PhySPRING: Structure-Preserving Reduction of Physics-Informed Twins via GNN
Yixiong Jing, Xingyuan Chen, Guangming Wang, Olaf Wysocki, Haibing Wu + 1 more
TLDR
PhySPRING uses a GNN to efficiently reduce the complexity of physics-informed digital twins, preserving structure for faster, high-fidelity simulations.
Key contributions
- Introduces PhySPRING, a GNN-based method for structure-preserving reduction of spring-mass digital twins.
- Learns hierarchical coarsened graph topologies and mechanical parameters from observations.
- Achieves up to 2.30x speed-up in simulations while maintaining physical and visual fidelity.

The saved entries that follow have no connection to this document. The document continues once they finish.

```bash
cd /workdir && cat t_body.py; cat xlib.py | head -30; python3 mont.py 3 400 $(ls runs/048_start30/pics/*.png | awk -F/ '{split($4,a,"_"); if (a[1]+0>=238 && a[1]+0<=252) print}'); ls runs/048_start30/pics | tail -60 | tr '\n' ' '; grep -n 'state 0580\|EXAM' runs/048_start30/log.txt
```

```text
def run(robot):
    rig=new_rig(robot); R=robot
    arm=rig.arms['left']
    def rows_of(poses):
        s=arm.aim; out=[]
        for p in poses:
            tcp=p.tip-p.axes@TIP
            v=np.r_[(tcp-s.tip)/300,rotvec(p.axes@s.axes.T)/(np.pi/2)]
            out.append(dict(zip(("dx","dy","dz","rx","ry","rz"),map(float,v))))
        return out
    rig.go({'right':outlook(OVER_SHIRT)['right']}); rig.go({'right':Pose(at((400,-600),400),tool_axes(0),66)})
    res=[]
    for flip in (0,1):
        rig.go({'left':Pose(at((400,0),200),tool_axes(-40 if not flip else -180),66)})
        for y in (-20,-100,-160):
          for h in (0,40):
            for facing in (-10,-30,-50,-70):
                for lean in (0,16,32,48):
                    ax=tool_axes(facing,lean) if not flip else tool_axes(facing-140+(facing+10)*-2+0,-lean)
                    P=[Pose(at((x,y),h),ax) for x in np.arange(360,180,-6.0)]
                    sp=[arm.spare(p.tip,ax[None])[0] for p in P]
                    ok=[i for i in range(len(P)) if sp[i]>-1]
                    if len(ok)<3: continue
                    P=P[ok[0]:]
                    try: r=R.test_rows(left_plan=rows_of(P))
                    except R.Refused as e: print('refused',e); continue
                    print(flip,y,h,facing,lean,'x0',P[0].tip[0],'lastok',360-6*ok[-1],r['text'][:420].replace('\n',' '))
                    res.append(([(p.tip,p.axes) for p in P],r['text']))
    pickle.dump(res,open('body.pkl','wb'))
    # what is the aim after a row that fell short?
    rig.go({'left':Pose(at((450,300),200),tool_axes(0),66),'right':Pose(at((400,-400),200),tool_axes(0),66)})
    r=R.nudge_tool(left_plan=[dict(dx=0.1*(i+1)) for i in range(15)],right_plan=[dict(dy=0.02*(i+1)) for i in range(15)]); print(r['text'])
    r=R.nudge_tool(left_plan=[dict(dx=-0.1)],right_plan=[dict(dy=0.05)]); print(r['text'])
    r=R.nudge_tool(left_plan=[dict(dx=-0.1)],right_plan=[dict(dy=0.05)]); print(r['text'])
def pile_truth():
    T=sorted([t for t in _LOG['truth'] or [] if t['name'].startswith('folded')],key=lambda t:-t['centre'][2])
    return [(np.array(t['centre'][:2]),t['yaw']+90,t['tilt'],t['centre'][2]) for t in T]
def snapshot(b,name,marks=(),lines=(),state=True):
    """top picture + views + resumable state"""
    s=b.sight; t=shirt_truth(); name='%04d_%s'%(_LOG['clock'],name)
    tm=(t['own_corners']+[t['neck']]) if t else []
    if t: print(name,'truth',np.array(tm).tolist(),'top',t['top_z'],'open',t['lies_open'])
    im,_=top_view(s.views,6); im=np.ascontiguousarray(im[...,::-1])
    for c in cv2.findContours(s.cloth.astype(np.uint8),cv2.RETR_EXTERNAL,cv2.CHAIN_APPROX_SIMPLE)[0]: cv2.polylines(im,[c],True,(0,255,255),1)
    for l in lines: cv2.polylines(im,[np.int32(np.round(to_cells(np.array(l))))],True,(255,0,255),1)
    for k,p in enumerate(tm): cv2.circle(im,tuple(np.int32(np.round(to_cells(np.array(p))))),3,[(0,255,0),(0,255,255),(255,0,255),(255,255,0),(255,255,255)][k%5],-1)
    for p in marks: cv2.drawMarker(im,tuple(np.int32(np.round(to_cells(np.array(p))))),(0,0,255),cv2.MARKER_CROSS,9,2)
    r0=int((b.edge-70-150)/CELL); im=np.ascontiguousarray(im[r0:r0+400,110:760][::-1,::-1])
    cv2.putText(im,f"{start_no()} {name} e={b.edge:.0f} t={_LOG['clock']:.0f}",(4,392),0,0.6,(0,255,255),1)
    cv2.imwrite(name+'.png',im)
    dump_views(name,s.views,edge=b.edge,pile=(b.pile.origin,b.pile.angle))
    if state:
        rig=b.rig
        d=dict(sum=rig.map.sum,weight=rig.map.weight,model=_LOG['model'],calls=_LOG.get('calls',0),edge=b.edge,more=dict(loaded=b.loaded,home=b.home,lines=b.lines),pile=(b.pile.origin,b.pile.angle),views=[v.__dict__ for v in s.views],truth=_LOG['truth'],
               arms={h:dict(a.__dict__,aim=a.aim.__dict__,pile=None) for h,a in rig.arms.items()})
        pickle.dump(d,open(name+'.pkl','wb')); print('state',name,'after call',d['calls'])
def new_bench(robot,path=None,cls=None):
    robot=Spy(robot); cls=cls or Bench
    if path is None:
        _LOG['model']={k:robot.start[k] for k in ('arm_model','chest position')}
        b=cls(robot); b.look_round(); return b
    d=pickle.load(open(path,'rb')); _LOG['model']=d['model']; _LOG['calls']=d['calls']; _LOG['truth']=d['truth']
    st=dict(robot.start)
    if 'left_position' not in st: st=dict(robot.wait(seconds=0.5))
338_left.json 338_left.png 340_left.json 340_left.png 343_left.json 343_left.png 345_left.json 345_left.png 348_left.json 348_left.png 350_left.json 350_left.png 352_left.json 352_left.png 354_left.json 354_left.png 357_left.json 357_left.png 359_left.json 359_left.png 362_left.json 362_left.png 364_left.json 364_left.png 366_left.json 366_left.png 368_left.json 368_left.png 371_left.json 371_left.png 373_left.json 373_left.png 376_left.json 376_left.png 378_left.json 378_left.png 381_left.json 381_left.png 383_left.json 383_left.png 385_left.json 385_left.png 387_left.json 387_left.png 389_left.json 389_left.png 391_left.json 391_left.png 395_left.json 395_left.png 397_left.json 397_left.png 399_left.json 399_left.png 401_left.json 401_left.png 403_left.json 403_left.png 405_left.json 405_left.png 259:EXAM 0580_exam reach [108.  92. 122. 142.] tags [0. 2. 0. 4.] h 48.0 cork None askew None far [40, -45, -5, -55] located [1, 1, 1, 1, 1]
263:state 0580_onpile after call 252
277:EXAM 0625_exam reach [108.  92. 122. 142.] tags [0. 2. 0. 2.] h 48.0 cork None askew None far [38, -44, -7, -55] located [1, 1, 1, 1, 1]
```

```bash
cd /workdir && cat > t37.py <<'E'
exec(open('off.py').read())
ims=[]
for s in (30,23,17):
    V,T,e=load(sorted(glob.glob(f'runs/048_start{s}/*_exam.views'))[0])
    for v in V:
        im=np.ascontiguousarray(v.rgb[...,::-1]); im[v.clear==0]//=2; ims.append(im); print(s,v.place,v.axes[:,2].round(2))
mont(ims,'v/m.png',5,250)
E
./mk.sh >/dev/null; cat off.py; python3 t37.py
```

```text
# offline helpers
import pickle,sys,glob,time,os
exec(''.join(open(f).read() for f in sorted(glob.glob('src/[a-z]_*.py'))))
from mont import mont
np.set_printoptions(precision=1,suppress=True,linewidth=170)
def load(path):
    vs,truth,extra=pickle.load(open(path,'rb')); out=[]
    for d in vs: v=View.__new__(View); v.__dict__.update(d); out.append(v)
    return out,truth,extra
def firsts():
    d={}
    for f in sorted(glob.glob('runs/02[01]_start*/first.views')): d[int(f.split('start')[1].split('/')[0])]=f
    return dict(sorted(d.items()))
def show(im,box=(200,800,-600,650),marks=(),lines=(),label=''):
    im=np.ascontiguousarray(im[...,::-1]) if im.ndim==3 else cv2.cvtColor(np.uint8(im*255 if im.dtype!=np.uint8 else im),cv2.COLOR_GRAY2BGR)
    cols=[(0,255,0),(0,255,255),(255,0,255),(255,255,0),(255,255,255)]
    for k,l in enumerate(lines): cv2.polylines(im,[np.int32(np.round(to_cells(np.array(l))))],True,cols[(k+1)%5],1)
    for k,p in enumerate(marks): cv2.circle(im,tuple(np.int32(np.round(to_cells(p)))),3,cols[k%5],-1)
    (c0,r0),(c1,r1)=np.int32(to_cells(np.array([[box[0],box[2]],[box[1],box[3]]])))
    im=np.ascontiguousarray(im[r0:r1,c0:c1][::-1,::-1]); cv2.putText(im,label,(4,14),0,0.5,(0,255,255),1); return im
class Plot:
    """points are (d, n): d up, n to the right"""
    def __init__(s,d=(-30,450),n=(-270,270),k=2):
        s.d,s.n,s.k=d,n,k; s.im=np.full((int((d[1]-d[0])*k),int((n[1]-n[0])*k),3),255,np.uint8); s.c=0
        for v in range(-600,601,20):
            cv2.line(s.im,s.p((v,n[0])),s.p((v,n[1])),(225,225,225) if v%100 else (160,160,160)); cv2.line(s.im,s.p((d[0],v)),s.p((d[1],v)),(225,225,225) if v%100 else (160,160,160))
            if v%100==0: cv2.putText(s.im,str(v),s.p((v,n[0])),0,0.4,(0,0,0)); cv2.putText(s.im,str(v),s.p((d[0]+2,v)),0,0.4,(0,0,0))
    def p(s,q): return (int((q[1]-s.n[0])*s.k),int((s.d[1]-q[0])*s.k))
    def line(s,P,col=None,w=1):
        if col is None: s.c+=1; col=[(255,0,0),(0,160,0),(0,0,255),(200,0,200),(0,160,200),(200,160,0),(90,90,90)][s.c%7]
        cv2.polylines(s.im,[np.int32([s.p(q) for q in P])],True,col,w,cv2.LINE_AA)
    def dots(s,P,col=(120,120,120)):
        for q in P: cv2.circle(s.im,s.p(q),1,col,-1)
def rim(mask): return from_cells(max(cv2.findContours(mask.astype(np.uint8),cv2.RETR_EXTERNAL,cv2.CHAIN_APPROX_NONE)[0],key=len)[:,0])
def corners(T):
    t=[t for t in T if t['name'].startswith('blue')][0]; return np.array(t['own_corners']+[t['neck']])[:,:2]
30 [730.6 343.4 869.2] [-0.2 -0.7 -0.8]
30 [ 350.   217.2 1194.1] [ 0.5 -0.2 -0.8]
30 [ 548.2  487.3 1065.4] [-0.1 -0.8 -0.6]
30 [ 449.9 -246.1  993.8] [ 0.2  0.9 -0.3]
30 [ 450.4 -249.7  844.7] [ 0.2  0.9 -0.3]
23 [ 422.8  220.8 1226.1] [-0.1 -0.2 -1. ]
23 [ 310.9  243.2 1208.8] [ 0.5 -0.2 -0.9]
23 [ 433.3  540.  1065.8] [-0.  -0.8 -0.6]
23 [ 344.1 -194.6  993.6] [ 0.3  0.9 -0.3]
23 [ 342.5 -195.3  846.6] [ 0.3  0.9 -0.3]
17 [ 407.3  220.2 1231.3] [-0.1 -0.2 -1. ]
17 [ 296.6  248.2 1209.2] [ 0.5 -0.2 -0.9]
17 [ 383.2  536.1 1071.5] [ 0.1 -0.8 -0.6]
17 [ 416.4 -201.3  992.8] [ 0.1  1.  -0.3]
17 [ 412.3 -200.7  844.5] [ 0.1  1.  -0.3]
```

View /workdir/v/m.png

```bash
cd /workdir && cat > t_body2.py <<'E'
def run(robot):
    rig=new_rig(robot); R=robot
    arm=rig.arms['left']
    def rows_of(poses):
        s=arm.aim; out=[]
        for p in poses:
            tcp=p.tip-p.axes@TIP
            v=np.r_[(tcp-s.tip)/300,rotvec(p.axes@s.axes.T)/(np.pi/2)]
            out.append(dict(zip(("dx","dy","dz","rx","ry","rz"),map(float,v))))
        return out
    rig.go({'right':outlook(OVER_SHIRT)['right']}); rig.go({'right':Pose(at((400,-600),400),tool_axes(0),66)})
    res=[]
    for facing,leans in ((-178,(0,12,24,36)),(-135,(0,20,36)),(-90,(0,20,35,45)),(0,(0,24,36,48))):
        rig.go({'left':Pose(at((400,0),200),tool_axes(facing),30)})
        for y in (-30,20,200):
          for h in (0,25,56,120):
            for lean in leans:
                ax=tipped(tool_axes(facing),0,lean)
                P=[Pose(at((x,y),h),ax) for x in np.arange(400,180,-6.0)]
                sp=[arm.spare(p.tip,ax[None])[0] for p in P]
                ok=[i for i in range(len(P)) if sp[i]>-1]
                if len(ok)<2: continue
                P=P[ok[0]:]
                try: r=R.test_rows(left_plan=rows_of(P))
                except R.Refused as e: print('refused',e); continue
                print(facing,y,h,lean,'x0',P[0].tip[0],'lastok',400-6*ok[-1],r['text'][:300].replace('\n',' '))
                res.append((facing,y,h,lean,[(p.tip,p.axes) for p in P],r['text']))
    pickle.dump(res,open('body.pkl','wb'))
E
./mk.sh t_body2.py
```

- Improves robot policy evaluation in Real2Sim pipelines without sacrificing manipulation success.
Why it matters
This paper addresses the critical issue of computational expense in high-resolution physics-based digital twins. By enabling efficient, structure-preserving model reduction, PhySPRING makes complex simulations more practical. This advancement is crucial for real-to-sim-to-real robotics applications, allowing for faster policy evaluation and deployment.
Original Abstract
Physics-based digital twins aim to predict the dynamics of real-world objects under interaction, enabling real-to-sim-to-real applications in robotics. Current approaches reconstruct such twins as explicit physical models (such as spring-mass systems) to predict the dynamics, but the resulting models often inherit the resolution of the visual reconstruction rather than being reduced to the physical complexity required to reproduce task-relevant dynamics. This mismatch introduces redundant topology, making repeated forward-dynamics rollouts unnecessarily expensive. To address this challenge, we present PhySPRING, an fully differentiable GNN-based method to reduce complexity in spring--mass digital twins. PhySPRING jointly learns a hierarchy of coarsened graph topologies and their mechanical parameters from observations. At each reduction level, PhySPRING merges nodes with similar learned dynamic responses to optimize the topology, while maintaining every reduced layer as an explicit spring--mass system. On the PhysTwin benchmark, PhySPRING improves dense reconstruction and prediction accuracy over PhysTwin, while reduced models retain stable physical and visual fidelity with up to a 2.30 times speed-up. We further demonstrate the effectiveness of PhySPRING in a Real2Sim robot policy-evaluation pipeline, where the reduced models are substituted zero-shot into ACT and $π_0$ evaluations, maintaining comparable manipulation success rates across downsampling levels while improving action-sampling effectiveness. Together, PhySPRING enables efficient and structure-preserving spring--mass reduction without sacrificing fidelity or robotic utility.